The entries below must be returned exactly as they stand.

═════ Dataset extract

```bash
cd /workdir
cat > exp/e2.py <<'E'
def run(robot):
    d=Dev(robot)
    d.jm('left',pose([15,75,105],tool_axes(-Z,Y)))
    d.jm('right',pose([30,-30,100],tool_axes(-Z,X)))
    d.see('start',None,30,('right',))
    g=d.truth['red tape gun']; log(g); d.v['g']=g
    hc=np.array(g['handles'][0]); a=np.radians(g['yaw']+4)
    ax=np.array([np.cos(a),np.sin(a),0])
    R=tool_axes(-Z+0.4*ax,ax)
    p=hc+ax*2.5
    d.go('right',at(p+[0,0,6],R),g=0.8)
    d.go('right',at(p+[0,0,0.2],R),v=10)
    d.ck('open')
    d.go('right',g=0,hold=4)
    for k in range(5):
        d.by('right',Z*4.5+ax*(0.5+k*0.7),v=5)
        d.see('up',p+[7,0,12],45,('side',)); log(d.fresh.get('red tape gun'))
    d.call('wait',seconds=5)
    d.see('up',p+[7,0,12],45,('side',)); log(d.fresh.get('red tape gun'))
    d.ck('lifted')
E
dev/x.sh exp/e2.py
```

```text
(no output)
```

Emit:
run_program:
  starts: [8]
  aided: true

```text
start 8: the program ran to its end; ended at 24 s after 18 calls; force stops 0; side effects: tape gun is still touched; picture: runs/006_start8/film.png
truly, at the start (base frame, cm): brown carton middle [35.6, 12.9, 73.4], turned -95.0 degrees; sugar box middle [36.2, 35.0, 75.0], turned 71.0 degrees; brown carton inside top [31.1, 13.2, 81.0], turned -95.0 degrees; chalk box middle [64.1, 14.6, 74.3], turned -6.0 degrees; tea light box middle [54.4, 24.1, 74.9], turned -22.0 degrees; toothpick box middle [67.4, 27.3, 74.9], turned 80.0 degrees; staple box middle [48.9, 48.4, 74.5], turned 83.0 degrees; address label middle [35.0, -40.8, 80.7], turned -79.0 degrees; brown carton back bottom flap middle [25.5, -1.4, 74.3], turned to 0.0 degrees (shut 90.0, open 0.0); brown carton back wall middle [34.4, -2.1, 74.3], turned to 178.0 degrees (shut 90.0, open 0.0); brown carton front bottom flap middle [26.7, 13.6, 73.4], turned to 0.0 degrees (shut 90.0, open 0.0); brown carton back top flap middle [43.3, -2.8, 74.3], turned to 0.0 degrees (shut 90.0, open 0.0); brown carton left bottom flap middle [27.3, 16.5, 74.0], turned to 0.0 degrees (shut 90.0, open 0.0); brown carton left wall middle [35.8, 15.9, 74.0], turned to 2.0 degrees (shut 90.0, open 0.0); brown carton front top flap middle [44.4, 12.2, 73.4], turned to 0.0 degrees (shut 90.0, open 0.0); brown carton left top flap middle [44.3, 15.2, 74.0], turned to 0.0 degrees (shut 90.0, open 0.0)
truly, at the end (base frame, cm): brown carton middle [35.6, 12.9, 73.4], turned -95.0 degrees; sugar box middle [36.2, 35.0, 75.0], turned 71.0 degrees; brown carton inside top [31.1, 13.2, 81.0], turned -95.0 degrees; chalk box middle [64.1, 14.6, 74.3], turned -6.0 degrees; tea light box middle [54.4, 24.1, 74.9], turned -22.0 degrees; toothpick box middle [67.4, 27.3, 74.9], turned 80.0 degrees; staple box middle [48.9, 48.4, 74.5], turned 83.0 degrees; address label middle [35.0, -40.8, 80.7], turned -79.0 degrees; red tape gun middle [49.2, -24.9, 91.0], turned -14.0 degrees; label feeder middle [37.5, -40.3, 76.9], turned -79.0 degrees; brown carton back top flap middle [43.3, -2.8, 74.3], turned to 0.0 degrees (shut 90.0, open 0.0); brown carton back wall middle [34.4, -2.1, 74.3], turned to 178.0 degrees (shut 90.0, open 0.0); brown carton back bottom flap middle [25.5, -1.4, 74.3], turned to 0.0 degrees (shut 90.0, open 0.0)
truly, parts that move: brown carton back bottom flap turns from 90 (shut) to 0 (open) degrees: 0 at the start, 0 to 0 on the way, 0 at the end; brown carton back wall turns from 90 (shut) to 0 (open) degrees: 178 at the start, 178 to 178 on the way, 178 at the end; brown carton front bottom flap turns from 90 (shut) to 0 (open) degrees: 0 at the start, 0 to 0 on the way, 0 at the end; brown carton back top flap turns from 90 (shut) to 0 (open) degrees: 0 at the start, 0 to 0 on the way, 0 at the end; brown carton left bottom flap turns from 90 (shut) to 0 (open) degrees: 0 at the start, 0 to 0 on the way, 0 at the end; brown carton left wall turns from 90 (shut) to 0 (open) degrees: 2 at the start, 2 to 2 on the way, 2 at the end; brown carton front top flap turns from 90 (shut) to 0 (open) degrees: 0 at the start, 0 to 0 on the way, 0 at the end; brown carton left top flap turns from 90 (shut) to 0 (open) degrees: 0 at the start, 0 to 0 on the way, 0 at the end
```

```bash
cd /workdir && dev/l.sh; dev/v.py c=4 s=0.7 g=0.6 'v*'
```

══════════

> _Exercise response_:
```bash
cd /workdir
cat > exp/e2.py <<'E'
def run(robot):
    d=Dev(robot)
    d.jm('left',pose([15,75,105],tool_axes(-Z,Y)))
    d.jm('right',pose([30,-30,100],tool_axes(-Z,X)))
    d.see('start',None,30,('right',))
    g=d.truth['red tape gun']; log(g); d.v['g']=g
    hc=np.array(g['handles'][0]); a=np.radians(g['yaw']+4)
    ax=np.array([np.cos(a),np.sin(a),0])
    R=tool_axes(-Z+0.4*ax,ax)
    p=hc+ax*2.5
    d.go('right',at(p+[0,0,6],R),g=0.8)
    d.go('right',at(p+[0,0,0.2],R),v=10)
    d.ck('open')
    d.go('right',g=0,hold=4)
    for k in range(5):
        d.by('right',Z*4.5+ax*(0.5+k*0.7),v=5)
        d.see('up',p+[7,0,12],45,('side',)); log(d.fresh.get('red tape gun'))
    d.call('wait',seconds=5)
    d.see('up',p+[7,0,12],45,('side',)); log(d.fresh.get('red tape gun'))
    d.ck('lifted')
E
dev/x.sh exp/e2.py
```

```text
(no output)
```

Emit:
run_program:
  starts: [8]
  aided: true

```text
start 8: the program ran to its end; ended at 24 s after 18 calls; force stops 0; side effects: tape gun is still touched; picture: runs/006_start8/film.png
truly, at the start (base frame, cm): brown carton middle [35.6, 12.9, 73.4], turned -95.0 degrees; sugar box middle [36.2, 35.0, 75.0], turned 71.0 degrees; brown carton inside top [31.1, 13.2, 81.0], turned -95.0 degrees; chalk box middle [64.1, 14.6, 74.3], turned -6.0 degrees; tea light box middle [54.4, 24.1, 74.9], turned -22.0 degrees; toothpick box middle [67.4, 27.3, 74.9], turned 80.0 degrees; staple box middle [48.9, 48.4, 74.5], turned 83.0 degrees; address label middle [35.0, -40.8, 80.7], turned -79.0 degrees; brown carton back bottom flap middle [25.5, -1.4, 74.3], turned to 0.0 degrees (shut 90.0, open 0.0); brown carton back wall middle [34.4, -2.1, 74.3], turned to 178.0 degrees (shut 90.0, open 0.0); brown carton front bottom flap middle [26.7, 13.6, 73.4], turned to 0.0 degrees (shut 90.0, open 0.0); brown carton back top flap middle [43.3, -2.8, 74.3], turned to 0.0 degrees (shut 90.0, open 0.0); brown carton left bottom flap middle [27.3, 16.5, 74.0], turned to 0.0 degrees (shut 90.0, open 0.0); brown carton left wall middle [35.8, 15.9, 74.0], turned to 2.0 degrees (shut 90.0, open 0.0); brown carton front top flap middle [44.4, 12.2, 73.4], turned to 0.0 degrees (shut 90.0, open 0.0); brown carton left top flap middle [44.3, 15.2, 74.0], turned to 0.0 degrees (shut 90.0, open 0.0)
truly, at the end (base frame, cm): brown carton middle [35.6, 12.9, 73.4], turned -95.0 degrees; sugar box middle [36.2, 35.0, 75.0], turned 71.0 degrees; brown carton inside top [31.1, 13.2, 81.0], turned -95.0 degrees; chalk box middle [64.1, 14.6, 74.3], turned -6.0 degrees; tea light box middle [54.4, 24.1, 74.9], turned -22.0 degrees; toothpick box middle [67.4, 27.3, 74.9], turned 80.0 degrees; staple box middle [48.9, 48.4, 74.5], turned 83.0 degrees; address label middle [35.0, -40.8, 80.7], turned -79.0 degrees; red tape gun middle [49.2, -24.9, 91.0], turned -14.0 degrees; label feeder middle [37.5, -40.3, 76.9], turned -79.0 degrees; brown carton back top flap middle [43.3, -2.8, 74.3], turned to 0.0 degrees (shut 90.0, open 0.0); brown carton back wall middle [34.4, -2.1, 74.3], turned to 178.0 degrees (shut 90.0, open 0.0); brown carton back bottom flap middle [25.5, -1.4, 74.3], turned to 0.0 degrees (shut 90.0, open 0.0)
truly, parts that move: brown carton back bottom flap turns from 90 (shut) to 0 (open) degrees: 0 at the start, 0 to 0 on the way, 0 at the end; brown carton back wall turns from 90 (shut) to 0 (open) degrees: 178 at the start, 178 to 178 on the way, 178 at the end; brown carton front bottom flap turns from 90 (shut) to 0 (open) degrees: 0 at the start, 0 to 0 on the way, 0 at the end; brown carton back top flap turns from 90 (shut) to 0 (open) degrees: 0 at the start, 0 to 0 on the way, 0 at the end; brown carton left bottom flap turns from 90 (shut) to 0 (open) degrees: 0 at the start, 0 to 0 on the way, 0 at the end; brown carton left wall turns from 90 (shut) to 0 (open) degrees: 2 at the start, 2 to 2 on the way, 2 at the end; brown carton front top flap turns from 90 (shut) to 0 (open) degrees: 0 at the start, 0 to 0 on the way, 0 at the end; brown carton left top flap turns from 90 (shut) to 0 (open) degrees: 0 at the start, 0 to 0 on the way, 0 at the end
```

```bash
cd /workdir && dev/l.sh; dev/v.py c=4 s=0.7 g=0.6 'v*'
```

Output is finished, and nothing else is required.